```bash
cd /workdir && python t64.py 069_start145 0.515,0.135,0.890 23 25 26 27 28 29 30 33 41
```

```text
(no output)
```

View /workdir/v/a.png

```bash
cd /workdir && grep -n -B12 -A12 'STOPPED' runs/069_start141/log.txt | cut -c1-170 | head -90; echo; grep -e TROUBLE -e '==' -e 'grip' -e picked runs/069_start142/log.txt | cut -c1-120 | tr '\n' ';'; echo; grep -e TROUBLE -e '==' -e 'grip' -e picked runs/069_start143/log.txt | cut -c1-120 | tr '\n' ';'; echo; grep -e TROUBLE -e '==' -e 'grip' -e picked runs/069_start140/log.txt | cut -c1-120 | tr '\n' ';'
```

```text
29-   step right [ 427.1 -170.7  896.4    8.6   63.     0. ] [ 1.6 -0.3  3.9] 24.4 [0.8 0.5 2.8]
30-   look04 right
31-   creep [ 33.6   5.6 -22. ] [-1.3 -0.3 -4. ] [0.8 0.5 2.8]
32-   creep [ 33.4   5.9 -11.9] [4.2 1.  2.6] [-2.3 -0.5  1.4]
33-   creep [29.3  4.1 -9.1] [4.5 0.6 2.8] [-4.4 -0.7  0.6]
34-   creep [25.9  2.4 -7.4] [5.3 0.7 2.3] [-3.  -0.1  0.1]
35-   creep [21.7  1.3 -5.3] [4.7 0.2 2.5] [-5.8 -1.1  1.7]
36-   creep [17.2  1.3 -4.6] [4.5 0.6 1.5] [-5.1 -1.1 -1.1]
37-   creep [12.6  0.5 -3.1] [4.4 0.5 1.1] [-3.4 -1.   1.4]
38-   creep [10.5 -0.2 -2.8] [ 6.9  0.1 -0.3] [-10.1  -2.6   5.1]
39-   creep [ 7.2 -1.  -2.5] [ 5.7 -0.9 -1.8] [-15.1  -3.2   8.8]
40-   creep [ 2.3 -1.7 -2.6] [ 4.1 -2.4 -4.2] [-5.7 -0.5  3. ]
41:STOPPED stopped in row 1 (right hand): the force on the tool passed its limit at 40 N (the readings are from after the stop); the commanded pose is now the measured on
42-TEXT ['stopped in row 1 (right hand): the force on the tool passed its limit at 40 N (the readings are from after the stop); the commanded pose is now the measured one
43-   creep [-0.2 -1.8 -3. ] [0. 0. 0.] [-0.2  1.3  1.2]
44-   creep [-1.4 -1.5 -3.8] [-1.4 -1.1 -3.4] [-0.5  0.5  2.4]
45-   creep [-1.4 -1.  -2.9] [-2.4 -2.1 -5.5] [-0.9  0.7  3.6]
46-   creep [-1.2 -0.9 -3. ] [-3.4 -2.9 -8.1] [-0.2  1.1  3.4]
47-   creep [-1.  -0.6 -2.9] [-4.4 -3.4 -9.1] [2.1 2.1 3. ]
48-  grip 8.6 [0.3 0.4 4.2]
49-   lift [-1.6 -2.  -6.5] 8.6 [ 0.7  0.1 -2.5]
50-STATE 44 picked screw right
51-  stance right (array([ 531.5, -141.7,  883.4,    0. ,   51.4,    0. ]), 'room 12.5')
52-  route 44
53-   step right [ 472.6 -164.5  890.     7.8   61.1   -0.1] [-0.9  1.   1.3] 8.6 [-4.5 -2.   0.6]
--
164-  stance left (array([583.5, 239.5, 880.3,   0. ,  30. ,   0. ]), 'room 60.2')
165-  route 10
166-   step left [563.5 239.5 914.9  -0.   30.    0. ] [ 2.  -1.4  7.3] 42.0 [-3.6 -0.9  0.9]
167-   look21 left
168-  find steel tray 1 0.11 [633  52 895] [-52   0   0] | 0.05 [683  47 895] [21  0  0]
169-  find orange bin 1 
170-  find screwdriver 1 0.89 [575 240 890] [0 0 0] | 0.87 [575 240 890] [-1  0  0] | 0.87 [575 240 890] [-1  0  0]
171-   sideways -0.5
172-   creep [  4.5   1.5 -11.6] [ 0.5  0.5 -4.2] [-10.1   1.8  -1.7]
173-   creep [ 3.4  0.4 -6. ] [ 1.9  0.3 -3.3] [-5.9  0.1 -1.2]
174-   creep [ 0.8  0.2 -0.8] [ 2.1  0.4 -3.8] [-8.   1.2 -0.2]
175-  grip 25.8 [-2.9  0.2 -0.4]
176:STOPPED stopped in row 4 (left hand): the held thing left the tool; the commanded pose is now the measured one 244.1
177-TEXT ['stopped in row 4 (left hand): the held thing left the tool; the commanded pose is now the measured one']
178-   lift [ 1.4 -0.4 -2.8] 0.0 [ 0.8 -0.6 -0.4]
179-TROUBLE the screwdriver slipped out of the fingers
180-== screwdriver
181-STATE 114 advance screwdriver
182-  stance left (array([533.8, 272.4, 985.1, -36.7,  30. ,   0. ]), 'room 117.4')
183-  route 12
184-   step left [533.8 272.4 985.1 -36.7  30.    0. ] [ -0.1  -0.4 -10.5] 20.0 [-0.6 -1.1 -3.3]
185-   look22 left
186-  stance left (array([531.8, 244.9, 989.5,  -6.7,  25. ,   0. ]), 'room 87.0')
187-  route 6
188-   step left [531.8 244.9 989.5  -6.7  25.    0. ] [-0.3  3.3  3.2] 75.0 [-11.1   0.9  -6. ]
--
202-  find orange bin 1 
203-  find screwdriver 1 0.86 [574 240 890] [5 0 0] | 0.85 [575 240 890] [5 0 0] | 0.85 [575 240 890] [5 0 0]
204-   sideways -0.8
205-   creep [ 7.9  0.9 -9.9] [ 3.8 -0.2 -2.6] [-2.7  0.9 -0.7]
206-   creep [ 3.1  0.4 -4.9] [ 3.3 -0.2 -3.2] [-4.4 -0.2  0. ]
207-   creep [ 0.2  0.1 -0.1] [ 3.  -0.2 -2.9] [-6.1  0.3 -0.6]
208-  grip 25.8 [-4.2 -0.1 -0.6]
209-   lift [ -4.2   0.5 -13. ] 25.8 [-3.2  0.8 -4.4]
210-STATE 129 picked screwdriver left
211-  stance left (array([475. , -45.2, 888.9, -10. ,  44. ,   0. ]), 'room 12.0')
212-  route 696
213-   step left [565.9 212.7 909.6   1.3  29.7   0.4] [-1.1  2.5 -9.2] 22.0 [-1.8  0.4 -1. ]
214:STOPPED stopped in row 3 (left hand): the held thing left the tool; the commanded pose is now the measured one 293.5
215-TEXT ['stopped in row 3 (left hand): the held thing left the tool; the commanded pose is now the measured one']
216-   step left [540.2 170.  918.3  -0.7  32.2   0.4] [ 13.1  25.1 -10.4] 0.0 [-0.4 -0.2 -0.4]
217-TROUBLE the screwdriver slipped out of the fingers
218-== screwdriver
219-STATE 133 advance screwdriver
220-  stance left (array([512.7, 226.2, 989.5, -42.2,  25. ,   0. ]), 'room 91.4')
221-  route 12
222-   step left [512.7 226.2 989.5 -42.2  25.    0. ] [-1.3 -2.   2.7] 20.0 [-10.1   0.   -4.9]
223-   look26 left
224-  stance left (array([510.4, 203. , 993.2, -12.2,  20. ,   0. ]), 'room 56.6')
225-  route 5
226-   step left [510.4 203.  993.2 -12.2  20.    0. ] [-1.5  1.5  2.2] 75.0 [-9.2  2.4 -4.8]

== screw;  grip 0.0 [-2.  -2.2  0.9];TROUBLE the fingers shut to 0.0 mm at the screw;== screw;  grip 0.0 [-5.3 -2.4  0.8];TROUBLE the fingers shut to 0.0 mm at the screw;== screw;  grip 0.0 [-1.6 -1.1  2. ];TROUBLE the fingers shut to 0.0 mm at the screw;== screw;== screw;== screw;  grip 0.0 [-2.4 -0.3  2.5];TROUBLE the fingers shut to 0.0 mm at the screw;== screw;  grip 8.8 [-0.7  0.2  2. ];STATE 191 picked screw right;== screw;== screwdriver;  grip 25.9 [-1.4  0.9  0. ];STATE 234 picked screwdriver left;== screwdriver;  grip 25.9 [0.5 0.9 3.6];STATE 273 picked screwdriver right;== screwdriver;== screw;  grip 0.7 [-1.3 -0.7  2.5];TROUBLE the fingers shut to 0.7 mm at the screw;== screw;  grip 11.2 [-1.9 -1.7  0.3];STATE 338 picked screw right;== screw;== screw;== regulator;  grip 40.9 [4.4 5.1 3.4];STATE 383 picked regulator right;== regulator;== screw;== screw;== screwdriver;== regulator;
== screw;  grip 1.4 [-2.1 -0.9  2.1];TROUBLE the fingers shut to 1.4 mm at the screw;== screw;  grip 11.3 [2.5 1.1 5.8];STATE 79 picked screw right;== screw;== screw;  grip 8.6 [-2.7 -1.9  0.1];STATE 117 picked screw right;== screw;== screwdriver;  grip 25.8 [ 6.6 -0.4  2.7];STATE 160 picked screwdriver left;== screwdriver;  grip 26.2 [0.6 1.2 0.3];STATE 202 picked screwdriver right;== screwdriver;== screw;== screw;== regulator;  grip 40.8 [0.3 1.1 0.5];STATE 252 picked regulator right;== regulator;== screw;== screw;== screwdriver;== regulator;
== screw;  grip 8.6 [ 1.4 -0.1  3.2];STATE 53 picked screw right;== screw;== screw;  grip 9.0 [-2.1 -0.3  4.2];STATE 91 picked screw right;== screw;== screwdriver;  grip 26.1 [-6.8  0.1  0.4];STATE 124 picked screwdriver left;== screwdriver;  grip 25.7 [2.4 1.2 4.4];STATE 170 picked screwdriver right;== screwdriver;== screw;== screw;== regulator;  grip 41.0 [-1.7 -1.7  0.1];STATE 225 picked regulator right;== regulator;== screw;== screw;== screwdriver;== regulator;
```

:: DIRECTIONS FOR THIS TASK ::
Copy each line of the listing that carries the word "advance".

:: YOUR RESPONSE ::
181-STATE 114 advance screwdriver
219-STATE 133 advance screwdriver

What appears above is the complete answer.